The history of the culture of civilization has a lot of metamorphoses that manifested themselves at different stages: the agricultural stage, the industrial stage, the post-industrial stage (in terms of D. Bell). Another type of culture manifested itself in different ways concerning nature and the environment. Sometimes a person humbly resigned it to heart, and sometimes he brutally conquered it. The modern problem of interaction between culture and the environment is alienation, which has not yet been overcome.
The modern culture of advanced capitalism subjugates the environment in less brutal ways than humanity during the industrial revolution. Submitting the environment to factories was not at all what the culture of rationality looks like today. The consumer society is harmoniously incorporated into nature and its resources, into the use of natural resources. Even garbage collection, cleaning in the streets and courtyards becomes an ideologically loaded process. It is not an aggressive ideology but a soft one embedded in the depths of human consciousness. Corman (2011) examines the problem of the environment and modern culture on the example of freegans and the topic of dumpsters; she characterizes this theme in one of the passages: “The presence of raccoons and freegans uncomfortably reveals ideas such as civility, urban progress and economic inevitability as interrelated constructions, rather than natural realities” (p. 32). What people took for granted with the arrival of the freegans is disputed. Rational Western culture tends to deny the rationality of such creatures, while it becomes irrational in its control and lust for consumption.
In the modern world of control, there are many instructions, including instructions for using garbage. In addition, trash has a unique symbolic role, being something that cannot be touched and even more so to eat happily. The people around them are trying to dehumanize them since it is the consumer and “Western rationality” (Banergee & Bell, 2007, p. 7) order of care for the correct and civilized environment. To properly take care of nature, there are mechanisms of public administration that environmental sociology could not have dreamed of 30 years ago.
Now developed and rich countries are pouring responsibility for environmental disasters and environmental concerns onto governments. This allows sociology to establish since it receives state protection and a field in which its investigations can be helpful, but earlier “political-cultural conditions were not propitious for their success” (Buttel, 2003, p. 308). Where there is direct state control and supervision, over time, there is excessive rationalization and then alienation. Despite the development of the media, the Internet, the survey of problems, the topic of the environment for the majority of the inhabitants of a civilized society is a topic of alienation. Even in the desire to care for the environment, there is clear mechanization, obedience to instructions, and a complete denial of any other way of helping. At the same time, urbanized areas are very selective concerning the environment. A city dweller can experience a genuine hatred of some manifestations of nature and admire others. These other manifestations are usually under his control. These are parks, landscaped gardens, artificially grown shrubs, etc.
The most crucial problem of modern culture is the alienation of nature from man.
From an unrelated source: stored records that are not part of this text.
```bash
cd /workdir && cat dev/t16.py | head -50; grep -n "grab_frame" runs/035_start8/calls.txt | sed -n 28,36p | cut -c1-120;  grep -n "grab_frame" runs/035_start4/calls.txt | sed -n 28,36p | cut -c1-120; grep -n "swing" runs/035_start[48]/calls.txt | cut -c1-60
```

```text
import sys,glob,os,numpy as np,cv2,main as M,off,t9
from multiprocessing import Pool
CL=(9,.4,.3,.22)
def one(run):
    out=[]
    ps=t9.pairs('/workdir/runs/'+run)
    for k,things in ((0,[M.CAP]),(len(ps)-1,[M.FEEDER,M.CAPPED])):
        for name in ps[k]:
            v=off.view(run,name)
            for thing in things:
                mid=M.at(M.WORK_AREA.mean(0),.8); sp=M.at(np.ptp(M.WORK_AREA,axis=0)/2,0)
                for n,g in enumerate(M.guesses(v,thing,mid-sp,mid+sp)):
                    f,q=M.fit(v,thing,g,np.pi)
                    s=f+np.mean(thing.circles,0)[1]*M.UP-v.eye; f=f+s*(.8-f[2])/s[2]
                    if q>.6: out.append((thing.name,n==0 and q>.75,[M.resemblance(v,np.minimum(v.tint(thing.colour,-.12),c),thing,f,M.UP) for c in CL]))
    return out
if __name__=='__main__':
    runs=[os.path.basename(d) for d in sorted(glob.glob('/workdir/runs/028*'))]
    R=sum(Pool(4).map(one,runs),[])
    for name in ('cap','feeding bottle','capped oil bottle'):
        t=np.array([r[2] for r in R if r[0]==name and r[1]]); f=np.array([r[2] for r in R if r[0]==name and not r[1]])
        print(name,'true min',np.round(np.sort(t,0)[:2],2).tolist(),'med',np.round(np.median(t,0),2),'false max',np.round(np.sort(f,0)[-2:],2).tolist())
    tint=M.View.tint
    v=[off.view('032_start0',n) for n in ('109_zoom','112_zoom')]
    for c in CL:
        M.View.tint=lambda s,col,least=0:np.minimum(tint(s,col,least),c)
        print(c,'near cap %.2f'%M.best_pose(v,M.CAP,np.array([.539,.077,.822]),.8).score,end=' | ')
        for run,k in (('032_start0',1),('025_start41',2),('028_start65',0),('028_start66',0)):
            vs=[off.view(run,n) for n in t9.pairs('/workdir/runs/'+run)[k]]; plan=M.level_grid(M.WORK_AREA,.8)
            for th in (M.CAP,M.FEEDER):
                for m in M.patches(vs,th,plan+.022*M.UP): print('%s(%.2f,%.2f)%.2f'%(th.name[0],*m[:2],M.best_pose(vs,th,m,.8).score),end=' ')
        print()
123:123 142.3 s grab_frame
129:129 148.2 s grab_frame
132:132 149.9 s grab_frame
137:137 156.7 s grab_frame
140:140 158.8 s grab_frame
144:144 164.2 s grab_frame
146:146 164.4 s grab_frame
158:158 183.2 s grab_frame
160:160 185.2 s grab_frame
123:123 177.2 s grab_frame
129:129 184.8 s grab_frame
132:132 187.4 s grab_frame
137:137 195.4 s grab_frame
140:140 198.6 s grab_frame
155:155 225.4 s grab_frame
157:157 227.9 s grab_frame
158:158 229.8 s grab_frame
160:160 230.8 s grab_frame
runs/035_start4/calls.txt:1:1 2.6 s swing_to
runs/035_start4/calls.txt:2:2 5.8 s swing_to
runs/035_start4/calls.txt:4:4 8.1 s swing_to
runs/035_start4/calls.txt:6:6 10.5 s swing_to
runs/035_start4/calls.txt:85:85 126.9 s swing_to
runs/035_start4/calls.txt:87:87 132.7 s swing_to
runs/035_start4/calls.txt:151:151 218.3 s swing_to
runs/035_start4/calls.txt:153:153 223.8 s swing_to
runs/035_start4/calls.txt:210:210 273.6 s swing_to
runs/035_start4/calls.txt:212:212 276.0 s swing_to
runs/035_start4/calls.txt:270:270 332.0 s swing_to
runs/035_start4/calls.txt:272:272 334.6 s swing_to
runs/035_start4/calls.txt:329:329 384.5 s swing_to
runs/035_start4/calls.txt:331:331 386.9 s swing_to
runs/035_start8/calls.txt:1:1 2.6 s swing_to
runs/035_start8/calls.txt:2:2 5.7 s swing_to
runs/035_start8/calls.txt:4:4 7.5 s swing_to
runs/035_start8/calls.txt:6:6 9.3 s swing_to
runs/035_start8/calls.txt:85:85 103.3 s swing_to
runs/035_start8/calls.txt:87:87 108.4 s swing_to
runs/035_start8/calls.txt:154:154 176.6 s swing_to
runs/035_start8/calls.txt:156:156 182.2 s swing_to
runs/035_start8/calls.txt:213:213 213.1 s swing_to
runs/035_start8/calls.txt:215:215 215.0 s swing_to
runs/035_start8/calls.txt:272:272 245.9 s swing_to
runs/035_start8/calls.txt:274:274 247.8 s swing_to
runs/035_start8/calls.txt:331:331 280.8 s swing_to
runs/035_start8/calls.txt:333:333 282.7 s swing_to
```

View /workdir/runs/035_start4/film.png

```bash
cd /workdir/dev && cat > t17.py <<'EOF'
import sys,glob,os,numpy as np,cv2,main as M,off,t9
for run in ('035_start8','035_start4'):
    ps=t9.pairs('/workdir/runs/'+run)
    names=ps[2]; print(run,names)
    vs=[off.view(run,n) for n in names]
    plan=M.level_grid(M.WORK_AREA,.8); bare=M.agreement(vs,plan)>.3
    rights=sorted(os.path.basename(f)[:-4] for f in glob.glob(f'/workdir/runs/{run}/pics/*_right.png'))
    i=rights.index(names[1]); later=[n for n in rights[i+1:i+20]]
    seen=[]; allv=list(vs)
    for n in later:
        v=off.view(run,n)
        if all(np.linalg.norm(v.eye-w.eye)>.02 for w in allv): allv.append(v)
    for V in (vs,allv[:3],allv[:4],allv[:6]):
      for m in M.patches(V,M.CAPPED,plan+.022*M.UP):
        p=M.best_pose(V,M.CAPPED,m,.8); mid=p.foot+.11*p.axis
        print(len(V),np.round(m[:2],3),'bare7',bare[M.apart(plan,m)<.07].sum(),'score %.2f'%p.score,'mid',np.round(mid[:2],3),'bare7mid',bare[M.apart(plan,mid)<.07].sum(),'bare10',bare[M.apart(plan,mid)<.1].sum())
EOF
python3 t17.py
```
The alienation took place gradually, with the advent of state administration and submission to environmental regulations. At the same time, urbanization of the population grew, and residents of large cities formed a particular concern for the environment. They subordinated it to rationality, symbols of purity and attractiveness. Differences appear between dirty, vile nature and pure nature associated with aesthetics and benefits for humans.
References
Banerjee, D. & Bell, M. (2007) Ecogender: Locating gender in environmental social science. Society and Natural Resources, 20, 3-19. DOI: 10.1080/08941920600981272
Buttel, F. H. (2003). Environmental sociology and the explanation of environmental reform. Organization & Environment, 16(306), 306-344. DOI: 10.1177/1086026603256279
Corman, L. (2011). Getting their hands dirty: Raccoons, freegans, and urban “trash”. Journal for Critical Animal Studies, 9(3).